Extraordinary Siblings from an Ordinary Family

By Matthew Janik, Assistant Director of Athletic Communication

This story is part of the Northeast-10 Conference's "Student-Athlete Spotlight" series, designed to tell the story of the conference's student-athletes beyond the field of competition.

L'Heureux Siblings The L'Heureux siblings, from left to right: Lauren, a junior on the Ravens field hockey team; Ian, a freshman at Norwich University; and Colin, a junior at Sanford High School.

There is an old saying in sports that there is no 'I' in "team." Taken at face value, it is a cautionary tale that no individual can win a game on their own, that a team is the sum of its parts, that working together will yield the best result. If you take a deeper look at it though, you can extrapolate the idea even further. If you take a deeper look at it, you realize that no student-athlete got to where they are all by themselves. You realize that there is something beyond the field that's pushing them, driving them, making them tick.

In short, behind every student-athlete, there is a story.

This is how we end up with a field hockey story that has so very, very little to do with field hockey.

***

Lauren L'Heureux could be any one of the hundreds of young women playing college field hockey in New England. Through three seasons in Rindge, she has three goals and one assist for seven points. She has played in a majority of the Ravens games over the course of her career, but hasn't started many of them. She gets named to the Northeast-10 Conference Weekly Honor Roll every now and again.

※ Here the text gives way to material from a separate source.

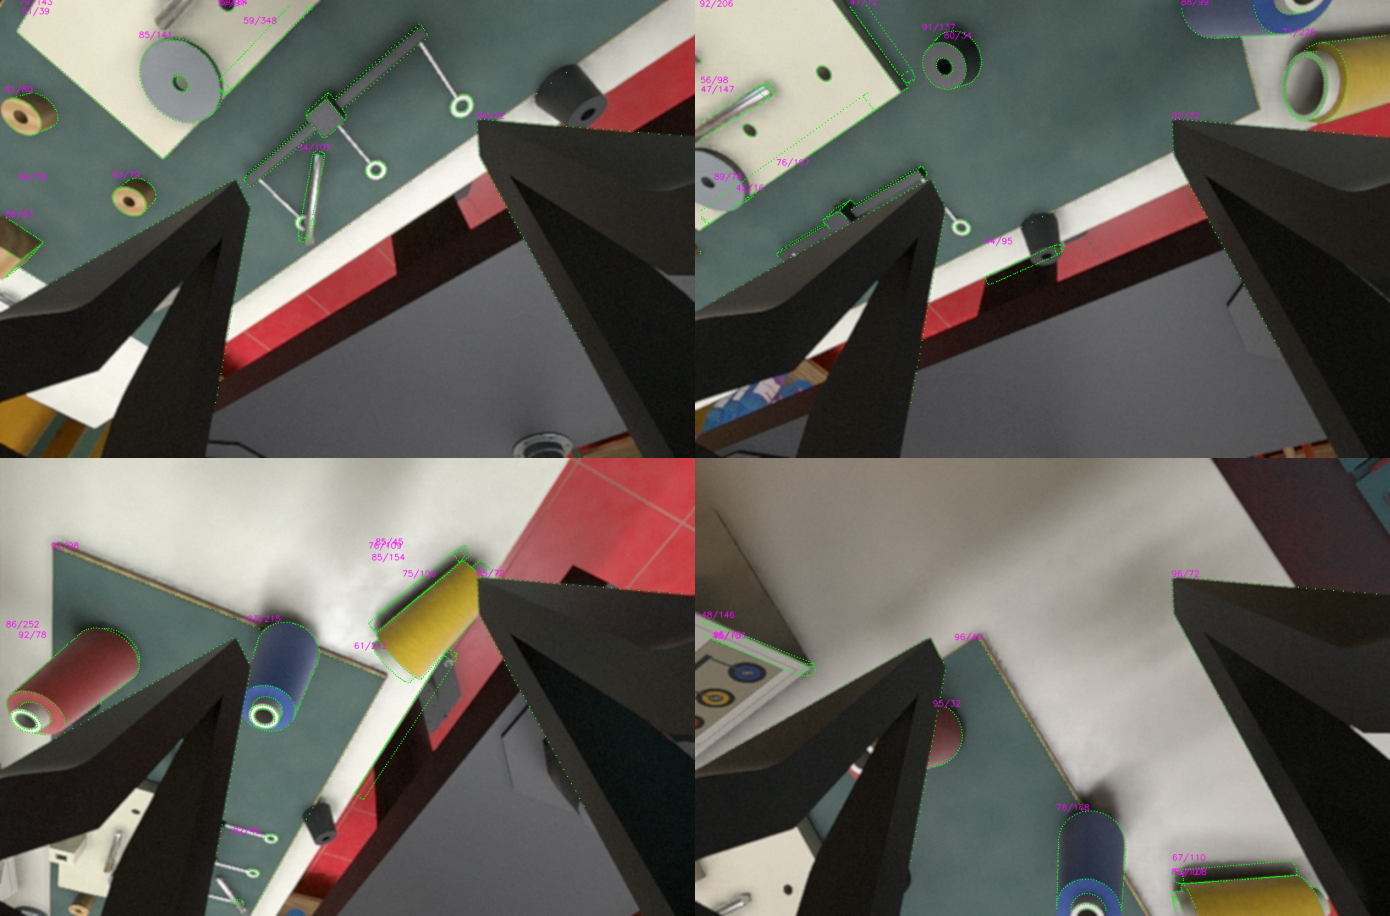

She is a two-time All-Academic Squad selection by the National Field Hockey Coaches Association and is well on her way to a third in 2010. She carries a grade-point average north of 3.60 while majoring in biology.

Like any of the hundreds of student-athletes at Franklin Pierce, she balances the athletic needs of practice and games with the academic needs of study hall and homework. She spends the winters trudging to class under a New Hampshire sky that at times can seem eternally gray.

But then you ask her about her brother. You ask Lauren about her brother and her eyes light up.

***

Colin L'Heureux could be the younger brother of any one of those hundreds of young women playing college field hockey in New England. Endlessly supportive, he almost never misses a game.

"He thinks he knows everything; he thinks he owns this school," said Lauren. "I'm like 'Colin, you don't even go here!'"

"He thinks it's great. He loves coming up here. [Current/former Ravens field hockey players] Beth [Haight] and [Christine] McKay and Dee [Danielle Dolan] treat him so well. Beth's parents love him."

He's just like any other loving little brother whose older sister plays field hockey in college.

Except for all that time in the hospital.

***

Colin L'Heureux Colin, as the team manager for the boy's soccer team at Sanford High School.

Colin had his first MRI when he was 18 months old after his parents noticed he had not begun crawling when they expected him to. He was diagnosed with Neurofibromatosis type I (NF-1).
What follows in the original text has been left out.